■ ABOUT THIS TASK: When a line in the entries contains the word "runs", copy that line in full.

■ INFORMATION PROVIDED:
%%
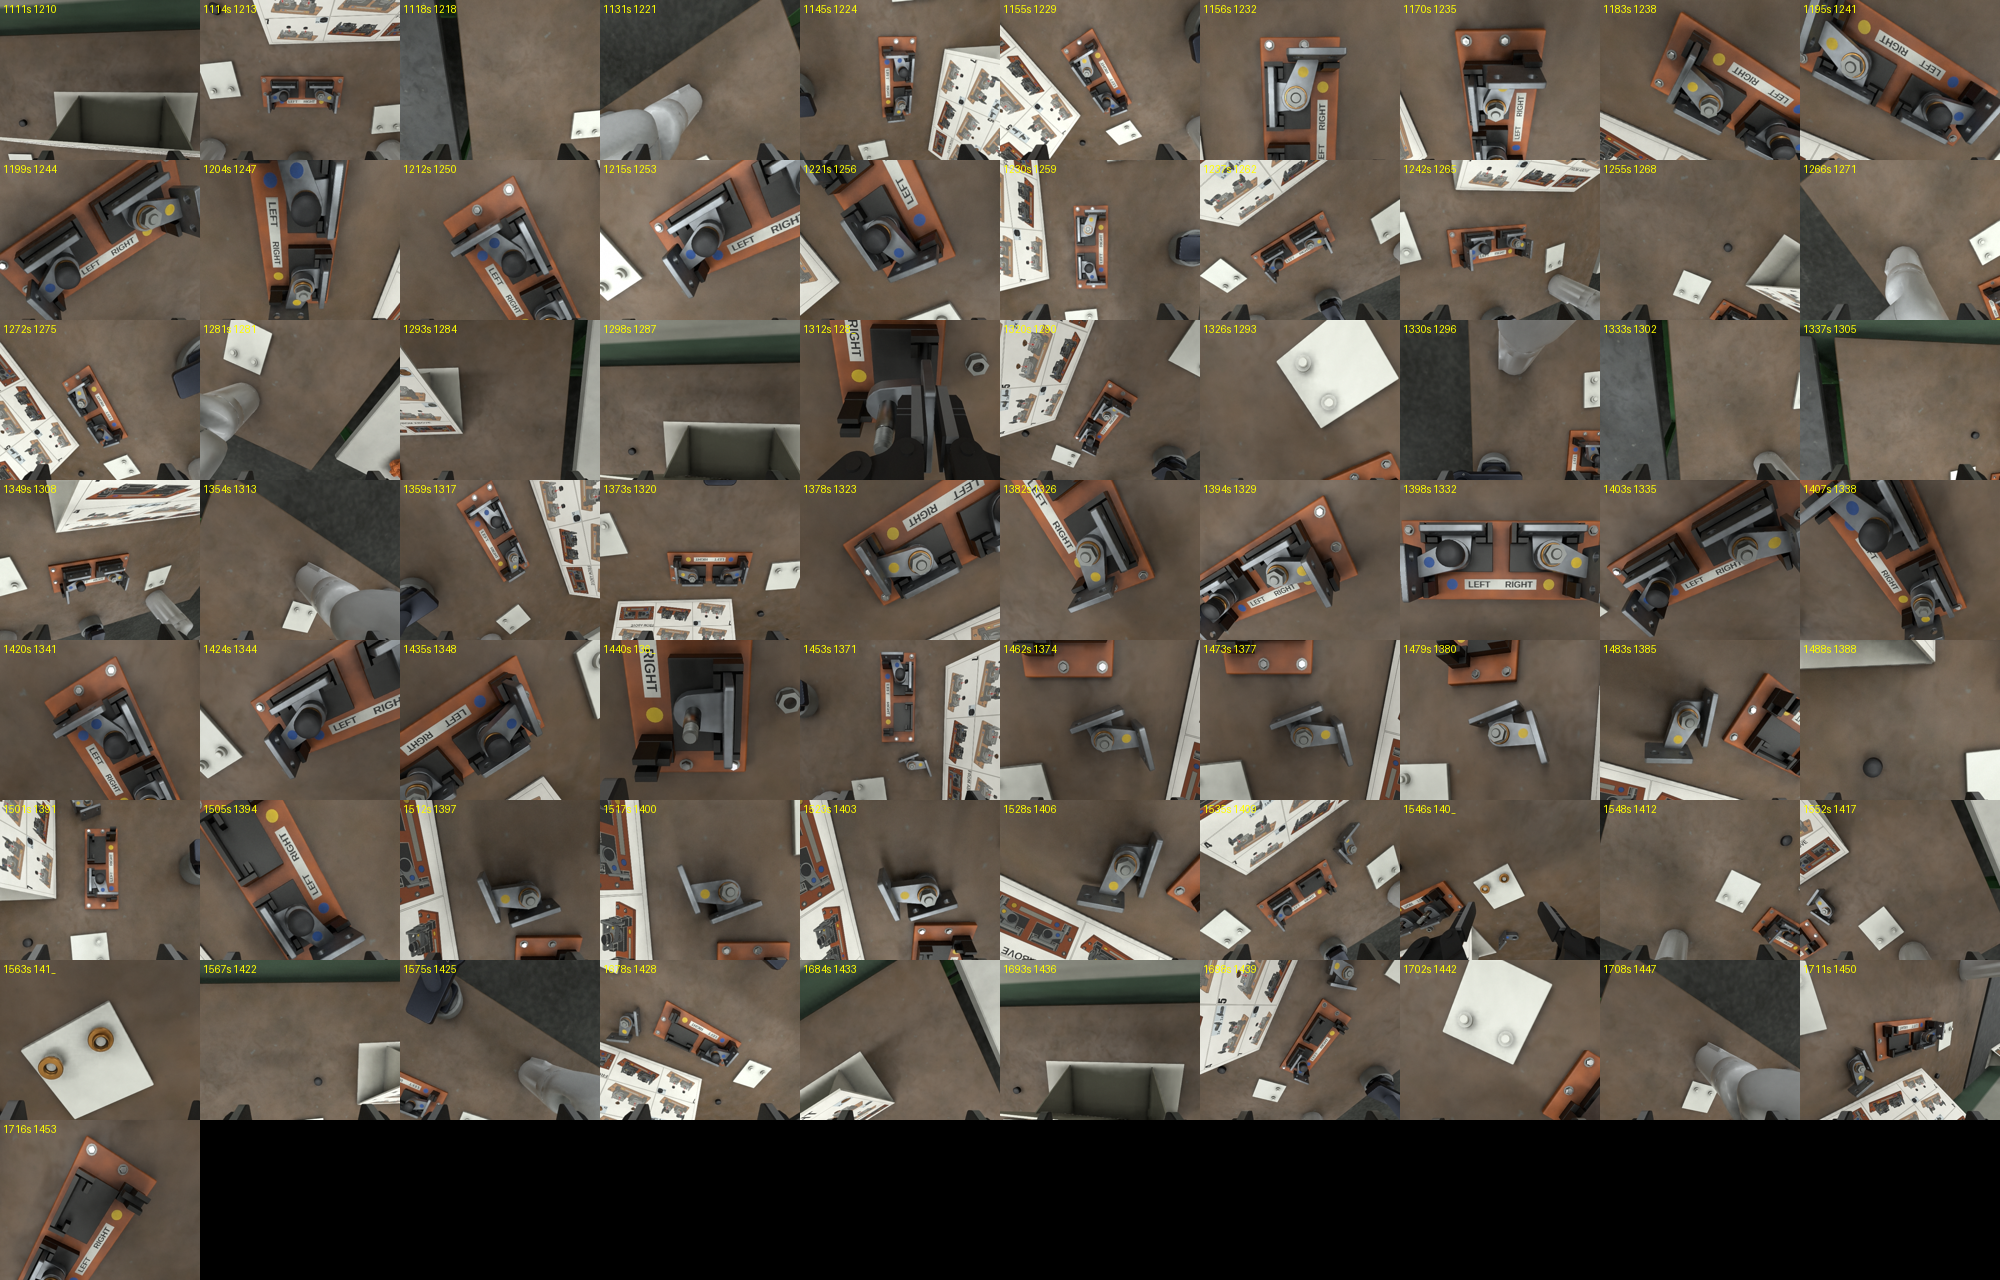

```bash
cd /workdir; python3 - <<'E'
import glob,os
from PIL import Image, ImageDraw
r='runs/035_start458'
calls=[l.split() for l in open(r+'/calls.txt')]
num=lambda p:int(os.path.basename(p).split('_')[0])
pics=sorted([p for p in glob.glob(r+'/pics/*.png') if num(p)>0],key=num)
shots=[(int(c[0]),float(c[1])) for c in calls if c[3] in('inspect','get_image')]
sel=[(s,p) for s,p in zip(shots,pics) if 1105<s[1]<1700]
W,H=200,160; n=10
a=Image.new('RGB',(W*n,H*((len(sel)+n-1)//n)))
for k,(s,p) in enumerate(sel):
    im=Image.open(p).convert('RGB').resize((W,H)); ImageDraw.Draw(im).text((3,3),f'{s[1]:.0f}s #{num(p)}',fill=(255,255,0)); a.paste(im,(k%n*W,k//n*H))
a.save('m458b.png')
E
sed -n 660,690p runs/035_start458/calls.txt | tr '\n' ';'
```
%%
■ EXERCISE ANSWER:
r='runs/035_start458'
sed -n 660,690p runs/035_start458/calls.txt | tr '\n' ';'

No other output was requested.